Ele argumenta que paralisou o registro de novos Caps para "induzir o planejamento regional", porque havia muitos pedidos sobrepostos, e diz que sofreu entraves para implantar equipes ambulatoriais e leitos por um "boicote sistemático dos estados" e "amarras ideológicas".
"O entendimento ainda é aquele de que o único caminho possível é o Caps tradicional, não o Caps com estrutura médica maior, por exemplo. Enquanto a amarra ideológica continuar travando o sistema, não teremos no SUS o que o sistema privado oferece", afirma ele, que agora vai se dedicar ao seu consultório particular.
O psiquiatra reconhece que a saúde mental não era tratada como prioridade no antigo governo e que, na disputa por recursos, a área nem sempre levava a melhor. "Houve aumento de serviços na rede, mas deixo alguns na fila porque não teve orçamento para habilitar em 2022."

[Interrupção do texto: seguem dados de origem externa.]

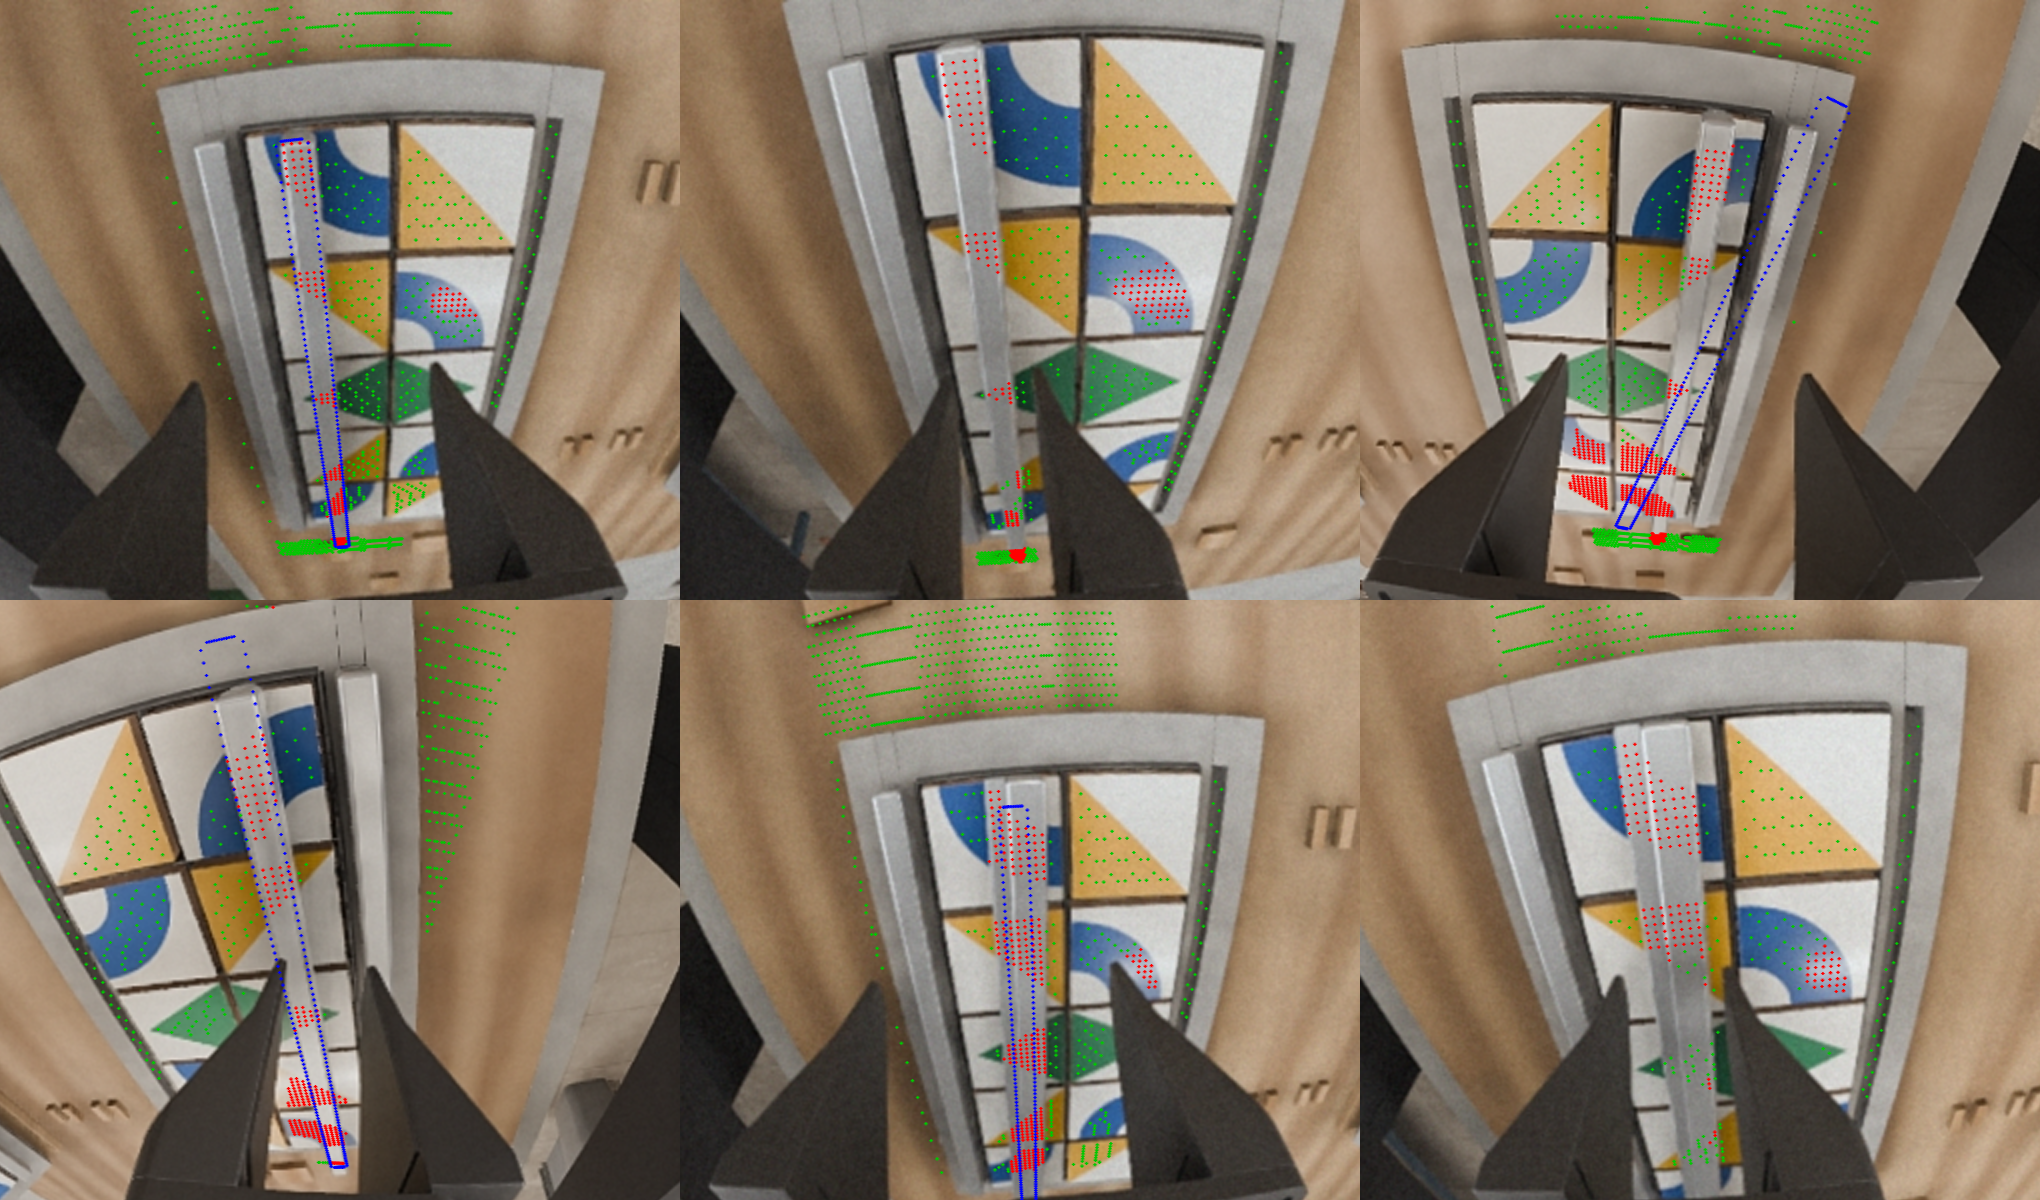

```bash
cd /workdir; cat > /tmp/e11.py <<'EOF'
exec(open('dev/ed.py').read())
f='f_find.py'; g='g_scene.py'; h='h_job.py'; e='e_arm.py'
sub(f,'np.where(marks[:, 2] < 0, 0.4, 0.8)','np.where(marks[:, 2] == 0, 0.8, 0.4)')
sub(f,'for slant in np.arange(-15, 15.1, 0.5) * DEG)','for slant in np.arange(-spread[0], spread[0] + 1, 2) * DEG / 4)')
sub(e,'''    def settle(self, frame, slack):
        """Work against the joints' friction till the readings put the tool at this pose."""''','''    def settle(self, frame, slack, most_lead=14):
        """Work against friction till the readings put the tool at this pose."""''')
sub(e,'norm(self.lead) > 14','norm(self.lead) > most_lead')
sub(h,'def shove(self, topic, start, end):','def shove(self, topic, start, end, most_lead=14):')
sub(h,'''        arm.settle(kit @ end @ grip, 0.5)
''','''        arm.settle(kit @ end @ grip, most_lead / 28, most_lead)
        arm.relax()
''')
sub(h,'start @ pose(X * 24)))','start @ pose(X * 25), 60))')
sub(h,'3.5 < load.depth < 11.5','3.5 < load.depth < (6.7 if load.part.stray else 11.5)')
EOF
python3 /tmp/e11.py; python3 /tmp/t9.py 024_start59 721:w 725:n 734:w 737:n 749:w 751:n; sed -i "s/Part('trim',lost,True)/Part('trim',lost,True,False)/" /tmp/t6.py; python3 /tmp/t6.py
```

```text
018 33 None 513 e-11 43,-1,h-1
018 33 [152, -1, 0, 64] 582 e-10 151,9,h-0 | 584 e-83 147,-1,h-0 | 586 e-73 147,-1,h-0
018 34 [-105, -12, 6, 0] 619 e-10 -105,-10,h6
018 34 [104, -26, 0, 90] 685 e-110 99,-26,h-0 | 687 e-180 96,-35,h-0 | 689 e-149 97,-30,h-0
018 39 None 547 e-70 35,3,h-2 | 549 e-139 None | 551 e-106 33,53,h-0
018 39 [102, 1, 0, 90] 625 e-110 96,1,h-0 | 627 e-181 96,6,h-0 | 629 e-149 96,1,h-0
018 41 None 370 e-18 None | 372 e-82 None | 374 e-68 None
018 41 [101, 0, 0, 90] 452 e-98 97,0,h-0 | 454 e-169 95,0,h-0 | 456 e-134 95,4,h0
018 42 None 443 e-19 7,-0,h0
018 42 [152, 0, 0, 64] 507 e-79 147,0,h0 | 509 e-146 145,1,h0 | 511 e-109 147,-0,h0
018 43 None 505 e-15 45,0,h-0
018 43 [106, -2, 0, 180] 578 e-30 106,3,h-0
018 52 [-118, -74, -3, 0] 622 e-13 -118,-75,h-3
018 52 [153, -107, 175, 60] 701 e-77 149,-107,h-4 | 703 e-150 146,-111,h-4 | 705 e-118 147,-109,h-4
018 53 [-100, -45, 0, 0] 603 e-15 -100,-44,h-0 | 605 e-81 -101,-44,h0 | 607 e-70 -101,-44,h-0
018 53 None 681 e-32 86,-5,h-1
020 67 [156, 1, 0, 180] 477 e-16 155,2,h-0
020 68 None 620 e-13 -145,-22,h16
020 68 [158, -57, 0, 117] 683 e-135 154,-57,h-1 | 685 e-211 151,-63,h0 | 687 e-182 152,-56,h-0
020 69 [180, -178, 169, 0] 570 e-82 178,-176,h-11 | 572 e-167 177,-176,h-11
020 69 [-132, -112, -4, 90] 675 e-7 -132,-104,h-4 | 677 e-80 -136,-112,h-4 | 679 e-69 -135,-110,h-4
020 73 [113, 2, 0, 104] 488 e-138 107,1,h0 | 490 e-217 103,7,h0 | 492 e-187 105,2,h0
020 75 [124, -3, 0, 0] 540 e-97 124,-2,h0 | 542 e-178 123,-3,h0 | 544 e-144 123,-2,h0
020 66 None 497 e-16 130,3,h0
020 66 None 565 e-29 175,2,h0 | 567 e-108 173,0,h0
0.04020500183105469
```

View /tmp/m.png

Até agora não houve uma troca entre a antiga equipe e a nova, e ainda restam muitas dúvidas sobre o futuro da saúde mental no Brasil. Na próxima terça (10), a equipe de transição de Lula deve divulgar um relatório específico da Saúde com mais detalhes, como fez com o relatório geral em dezembro.
Por enquanto, continua no limbo, por exemplo, um resquício sombrio dos manicômios no país: ainda é incerto o que será feito sobre os presídios e centros de custódia, abarrotados de presos com transtornos mentais sem condições mínimas de tratamento.